In response to the growing unrest, on 4th April, Attorney-General Peter Nyombi invoked Section 56 of the Penal Code Act to ban A4C as an ‘unlawful society’. The move was seen by many as unusual, given that in recent years Section 56 (which is an old colonial law) has only been invoked in relation to religious cults, and not in reference to large-scale political organizations. In this sense, Besigye himself was probably correct in his later assessment that the Attorney-General’s move demonstrated just how seriously the authorities are now taking the opposition threat. 

However, the formal banning of A4C seems unlikely to lead to a decline in the opposition’s protests, at least in the short term. Just one day after the ban came into effect, Besigye held another rally at the Kololo Independence Grounds, in Kampala. On 18th April, the opposition leader – along with Kampala Lord Mayor Erias Lukwago (who is another senior figure within the A4C organization) – then attempted another protest at Nakasero Market. Although Besigye and Lukwago claimed that they were only trying to have lunch at the market, the authorities barred the pair’s entry into the site, and this once again resulting in violence. In the ensuing fracas, a number of people, including a 12-year old girl, were injured. Finally, on 20th April, Ingrid Turinawe was arrested as she attempted to reach an opposition rally just outside the capital. In a strange twist, TV footage of the arrest clearly showed a male riot policeman gripping Turinawe’s right breast as she was pulled out of her vehicle. The footage resulted in complaints from human- and women’s- rights organizations, and subsequently led to female FDC supporters protesting topless in central Kampala (for which they were also arrested). The policeman involved was eventually suspended for his actions.

Footage of Turinawe's arrest can be seen here...

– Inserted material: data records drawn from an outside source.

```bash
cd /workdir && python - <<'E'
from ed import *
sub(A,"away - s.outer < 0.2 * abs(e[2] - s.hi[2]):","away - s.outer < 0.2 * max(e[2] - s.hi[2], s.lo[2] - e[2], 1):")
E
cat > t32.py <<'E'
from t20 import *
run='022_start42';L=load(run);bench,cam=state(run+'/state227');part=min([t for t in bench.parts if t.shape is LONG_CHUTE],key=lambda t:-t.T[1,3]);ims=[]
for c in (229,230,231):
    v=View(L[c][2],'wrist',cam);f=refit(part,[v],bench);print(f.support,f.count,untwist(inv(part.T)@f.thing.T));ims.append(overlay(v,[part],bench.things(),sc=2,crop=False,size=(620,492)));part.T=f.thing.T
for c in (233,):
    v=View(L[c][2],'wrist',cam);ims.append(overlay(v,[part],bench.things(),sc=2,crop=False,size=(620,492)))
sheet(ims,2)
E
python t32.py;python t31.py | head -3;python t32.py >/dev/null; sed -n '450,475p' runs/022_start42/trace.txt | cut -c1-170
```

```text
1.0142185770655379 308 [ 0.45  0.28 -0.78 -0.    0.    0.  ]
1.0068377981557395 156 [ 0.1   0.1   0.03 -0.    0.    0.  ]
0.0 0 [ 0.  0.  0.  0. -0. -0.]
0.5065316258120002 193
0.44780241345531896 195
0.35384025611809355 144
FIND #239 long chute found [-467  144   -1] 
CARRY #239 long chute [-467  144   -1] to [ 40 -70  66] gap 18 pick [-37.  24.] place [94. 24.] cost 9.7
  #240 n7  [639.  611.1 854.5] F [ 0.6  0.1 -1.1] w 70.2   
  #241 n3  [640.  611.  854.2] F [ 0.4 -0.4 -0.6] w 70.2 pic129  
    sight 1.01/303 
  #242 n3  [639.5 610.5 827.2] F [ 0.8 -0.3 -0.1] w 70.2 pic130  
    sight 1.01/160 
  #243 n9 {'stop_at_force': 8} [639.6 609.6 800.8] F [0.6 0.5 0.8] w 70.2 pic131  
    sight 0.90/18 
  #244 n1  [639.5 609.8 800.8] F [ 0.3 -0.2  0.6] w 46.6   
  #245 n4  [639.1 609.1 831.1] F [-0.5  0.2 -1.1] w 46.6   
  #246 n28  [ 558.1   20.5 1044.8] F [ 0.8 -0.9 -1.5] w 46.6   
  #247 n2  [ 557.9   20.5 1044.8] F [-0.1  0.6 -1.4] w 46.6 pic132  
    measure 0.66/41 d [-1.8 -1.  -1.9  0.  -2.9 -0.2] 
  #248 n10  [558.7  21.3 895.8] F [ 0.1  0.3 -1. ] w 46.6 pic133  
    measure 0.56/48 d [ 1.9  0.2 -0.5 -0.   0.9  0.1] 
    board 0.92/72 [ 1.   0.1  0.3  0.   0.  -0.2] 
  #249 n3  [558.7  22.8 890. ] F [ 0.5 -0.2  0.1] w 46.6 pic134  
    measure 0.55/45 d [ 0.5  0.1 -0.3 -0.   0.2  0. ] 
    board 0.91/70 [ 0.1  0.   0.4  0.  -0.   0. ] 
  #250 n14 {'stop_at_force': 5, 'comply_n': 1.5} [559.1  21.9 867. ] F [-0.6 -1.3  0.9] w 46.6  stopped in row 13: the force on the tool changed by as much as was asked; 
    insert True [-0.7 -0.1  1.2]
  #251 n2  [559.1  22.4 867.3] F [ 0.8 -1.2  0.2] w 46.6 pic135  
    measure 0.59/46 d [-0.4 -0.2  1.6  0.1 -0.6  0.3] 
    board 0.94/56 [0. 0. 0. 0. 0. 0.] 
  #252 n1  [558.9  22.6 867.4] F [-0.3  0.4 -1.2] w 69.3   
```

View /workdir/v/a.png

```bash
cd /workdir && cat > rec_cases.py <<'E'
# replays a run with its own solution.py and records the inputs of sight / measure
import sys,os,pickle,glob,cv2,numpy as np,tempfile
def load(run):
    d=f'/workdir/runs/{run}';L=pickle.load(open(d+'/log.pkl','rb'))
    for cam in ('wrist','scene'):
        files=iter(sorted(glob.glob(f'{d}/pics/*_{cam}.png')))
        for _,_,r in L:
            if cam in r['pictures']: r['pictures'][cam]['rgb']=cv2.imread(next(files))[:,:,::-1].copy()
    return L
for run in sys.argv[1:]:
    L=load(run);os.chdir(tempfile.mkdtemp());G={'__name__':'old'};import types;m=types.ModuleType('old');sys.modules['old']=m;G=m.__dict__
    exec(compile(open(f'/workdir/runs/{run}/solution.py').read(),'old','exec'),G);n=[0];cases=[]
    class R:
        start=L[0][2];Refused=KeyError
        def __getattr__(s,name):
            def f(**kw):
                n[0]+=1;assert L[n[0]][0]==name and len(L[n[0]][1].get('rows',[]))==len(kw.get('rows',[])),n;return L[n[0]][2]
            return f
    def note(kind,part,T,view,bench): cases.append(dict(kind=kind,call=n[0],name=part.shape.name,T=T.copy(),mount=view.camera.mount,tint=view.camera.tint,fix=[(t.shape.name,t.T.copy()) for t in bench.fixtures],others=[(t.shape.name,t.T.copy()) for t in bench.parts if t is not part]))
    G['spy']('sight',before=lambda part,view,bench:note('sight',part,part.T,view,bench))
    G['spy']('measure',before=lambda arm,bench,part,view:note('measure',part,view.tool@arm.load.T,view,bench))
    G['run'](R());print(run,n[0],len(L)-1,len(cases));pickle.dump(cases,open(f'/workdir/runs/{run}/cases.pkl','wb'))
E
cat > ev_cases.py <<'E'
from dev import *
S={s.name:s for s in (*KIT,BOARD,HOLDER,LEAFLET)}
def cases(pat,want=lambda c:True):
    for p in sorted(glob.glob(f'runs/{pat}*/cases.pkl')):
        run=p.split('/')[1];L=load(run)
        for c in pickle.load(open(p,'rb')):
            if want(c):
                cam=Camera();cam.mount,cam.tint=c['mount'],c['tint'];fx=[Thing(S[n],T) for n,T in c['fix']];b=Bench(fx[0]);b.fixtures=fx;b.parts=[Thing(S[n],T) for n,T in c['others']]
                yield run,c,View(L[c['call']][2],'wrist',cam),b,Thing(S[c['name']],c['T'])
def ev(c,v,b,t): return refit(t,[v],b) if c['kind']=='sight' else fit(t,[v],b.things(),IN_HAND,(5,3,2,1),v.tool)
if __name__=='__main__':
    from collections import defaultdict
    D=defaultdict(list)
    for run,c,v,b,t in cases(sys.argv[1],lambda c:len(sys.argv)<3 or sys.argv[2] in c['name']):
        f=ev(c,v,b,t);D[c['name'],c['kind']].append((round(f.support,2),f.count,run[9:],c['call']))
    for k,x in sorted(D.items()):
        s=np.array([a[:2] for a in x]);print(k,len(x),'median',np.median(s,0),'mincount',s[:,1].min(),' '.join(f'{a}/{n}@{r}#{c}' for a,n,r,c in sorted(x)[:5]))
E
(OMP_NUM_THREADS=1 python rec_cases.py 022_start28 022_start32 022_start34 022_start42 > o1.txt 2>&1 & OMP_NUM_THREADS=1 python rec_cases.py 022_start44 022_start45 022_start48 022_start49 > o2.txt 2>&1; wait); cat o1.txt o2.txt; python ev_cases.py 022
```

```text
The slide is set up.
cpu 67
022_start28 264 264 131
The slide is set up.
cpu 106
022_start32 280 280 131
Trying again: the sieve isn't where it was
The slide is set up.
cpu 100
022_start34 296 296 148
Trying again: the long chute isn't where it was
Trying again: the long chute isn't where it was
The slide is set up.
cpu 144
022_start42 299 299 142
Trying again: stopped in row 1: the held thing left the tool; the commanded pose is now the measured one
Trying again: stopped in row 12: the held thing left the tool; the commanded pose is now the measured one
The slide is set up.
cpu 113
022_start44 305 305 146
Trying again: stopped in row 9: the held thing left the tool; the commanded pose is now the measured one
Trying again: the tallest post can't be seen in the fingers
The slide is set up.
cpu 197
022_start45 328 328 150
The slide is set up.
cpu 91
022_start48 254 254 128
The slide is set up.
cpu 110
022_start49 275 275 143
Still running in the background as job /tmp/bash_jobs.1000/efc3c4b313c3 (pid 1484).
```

...whilst footage of the subsequent protests can be viewed here:


However, the ability of the opposition to move beyond these isolated incidents of unrest, and to develop a coherent opposition platform from which to challenge Museveni, has been significantly restricted in recent months by the emergence of a major leadership battle within the FDC. Following Besigye’s announcement that he would step down at party leader in June, intense jockeying has been taking place within the organization over who will succeed him. To date, at least three major contenders have emerged, including leader of the opposition in parliament Nathan Nandala-Mafabi, FDC heavyweight MP Abdu Katuntu, and long-time Besigye challenger Major-General Mugisha Muntu. In recent times, competition between these three figures has served only to deepen divisions within the FDC. However, it is also intriguing to note that both Nandala-Mafabi and Katuntu have also spent recent months developing their alliances among the NRM young turks: Nandala-Mafabi, by drawing on links made during his former Chairmanship of the Public Accounts Committee (the same committee which recently forced the resignations of Ministers Bbumba and Makubya), Katuntu, through his own attempts to check the executive’s powers in relation to oil (for example, in December, Katuntu curried favour with many NRM rebels by taking the Attorney-General to the constitutional court over confidentiality clauses contained in several of the oil Production Sharing Agreements, PSAs). The growth of these alliances is intriguing, because it suggests that in the event of either Nandala-Mafabi or Katuntu taking over in June, an entirely new sort of opposition configuration might begin to emerge in parliament – one that would surely be powerful enough to signficantly restrict the president’s powers.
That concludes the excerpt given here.